高野切(こうやぎれ) |
今月から、しばらく高野切のお話をしたいと思います。
初めての臨書が高野切だったという方、多いのではないでしょうか?「こうやきり」や「たかのせつ」と読んでしまった人も中にはいらしたかも?
まずは、そんなことから少しずつ話して参ります。
1.「高野切」の名の由来
古筆には、それぞれ名前がついています。持ち主や発見された場所、料紙の特徴などから、様々な名前が付けられました。
「高野切」の高野は高野山(こうやさん)のこと。この古筆の一部が一時、高野山にあったことから、この名が付けられました。だから、「たかの」ではないのです。
豊臣秀吉が、比叡山をはじめ勢力のあった寺院を焼き討ちなどにしていた時期、高野山文珠院の高僧=木喰応其(もくじきおうご)だけは、秀吉を説き伏せ、焼き討ちを免れました。その時、秀吉から巻9の一部が、高野山にもたらされたと言われています。
尚、「切(きれ)」とは、完本に対して一部しか残っていないものを言います。
2.中身は「古今集」
高野切は「古今集」を書いたものです。関戸本や本阿弥切も同じ古今集を書いていますが、それぞれ時代や料紙、筆者が違います。高野切は3人の人が、古今集20巻を分担して書いていて、それぞれの筆者毎に分けて、高野切第一種、高野切第二種、高野切第三種と呼ばれています。では、高野切は、いったいどのように生まれたのでしょうか。
3.「古今集」の編纂
古今和歌集(古今集)が編纂されたのは、平安時代中期の西暦905年。醍醐天皇の命による勅撰集でした。それまで勅撰集(天皇の命で、選者が詩歌や文章などをえらんで編んだもの)といえば、漢詩文ばかりでしたので、和歌としては初めての勅撰集となりました。

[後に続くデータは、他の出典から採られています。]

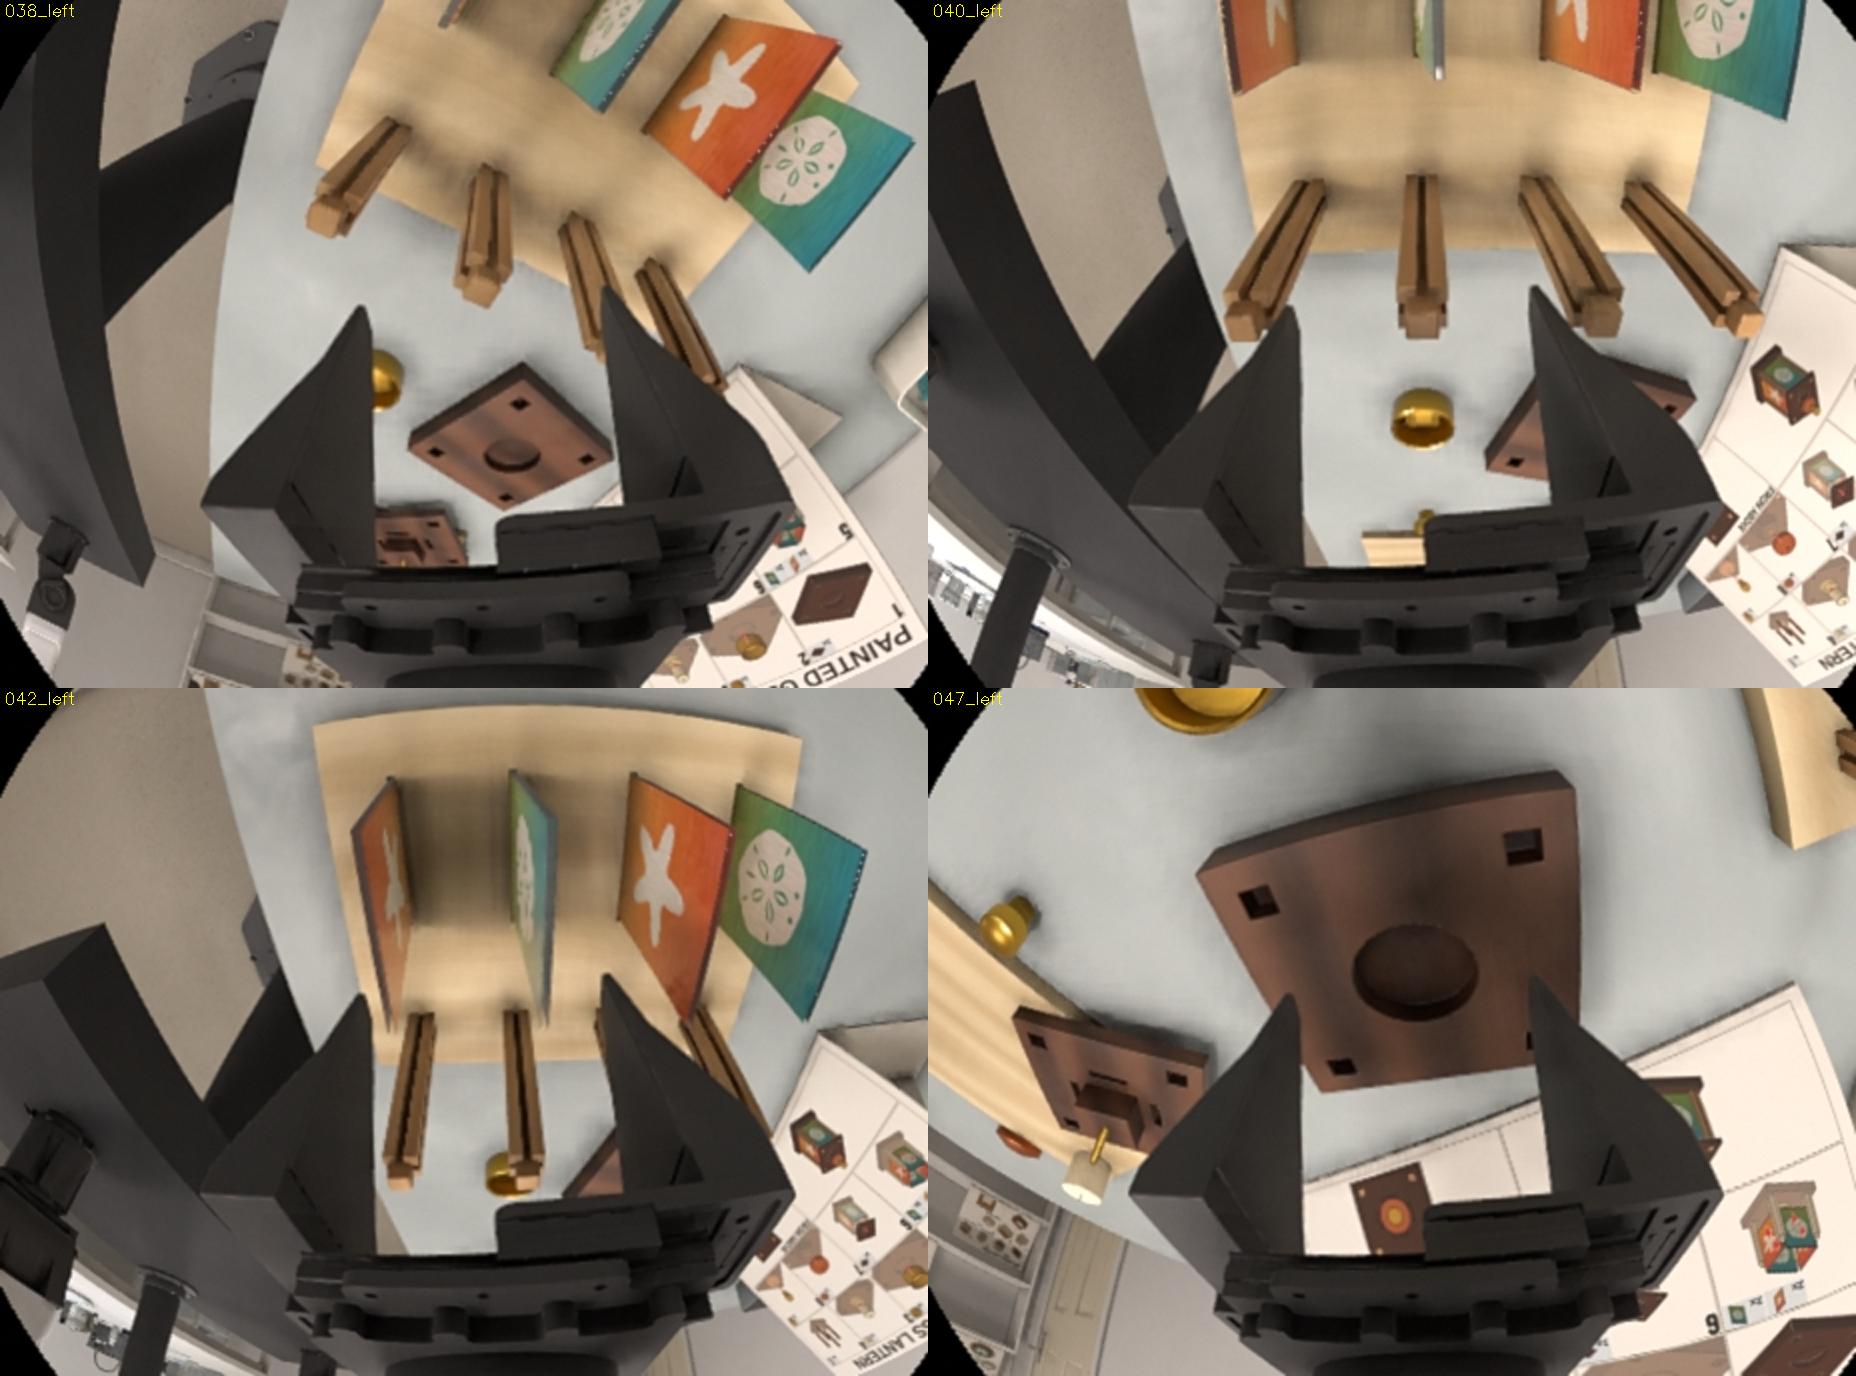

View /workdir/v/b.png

最初の古今集、つまりは紀貫之が清書して醍醐天皇に献上したと言われる古今集20巻(奏覧本)は12世紀頃までに残念ながら焼失してしまったそうですが、古今集編纂以降、多くの能筆家(字のうまい人)が古今集を書写したものが、今日に伝わっています。高野切もその1つです。
4.「高野切」の誕生
高野切は、1049年頃に書かれたと言われており、現存する最古の古今集の写本です。
高野切を書かせたのは、藤原頼道。当時の有力者藤原道長の子で、宇治の平等院を建立したことでも有名です。以後、高野切は、近衛家に代々伝わりますが、時代の流れに、切れ切れになり、一部は紛失し、また、いろいろな人の手に渡り、今に至っています。
5.「伝・・・・筆」の謎
「高野切」には「伝 紀貫之 筆」と書いてありますが、905年に編纂された古今集の選者の1人である紀貫之が、1049年頃に高野切を書くというのは、いくら長生きしたとしてもムリというもの。
今日、古筆に「伝・・・・筆」と書いてあるのは、後の人(江戸時代の古筆家等)がいろいろな理由で筆者とした、いわば伝承筆者であって、本当の筆者ではありません。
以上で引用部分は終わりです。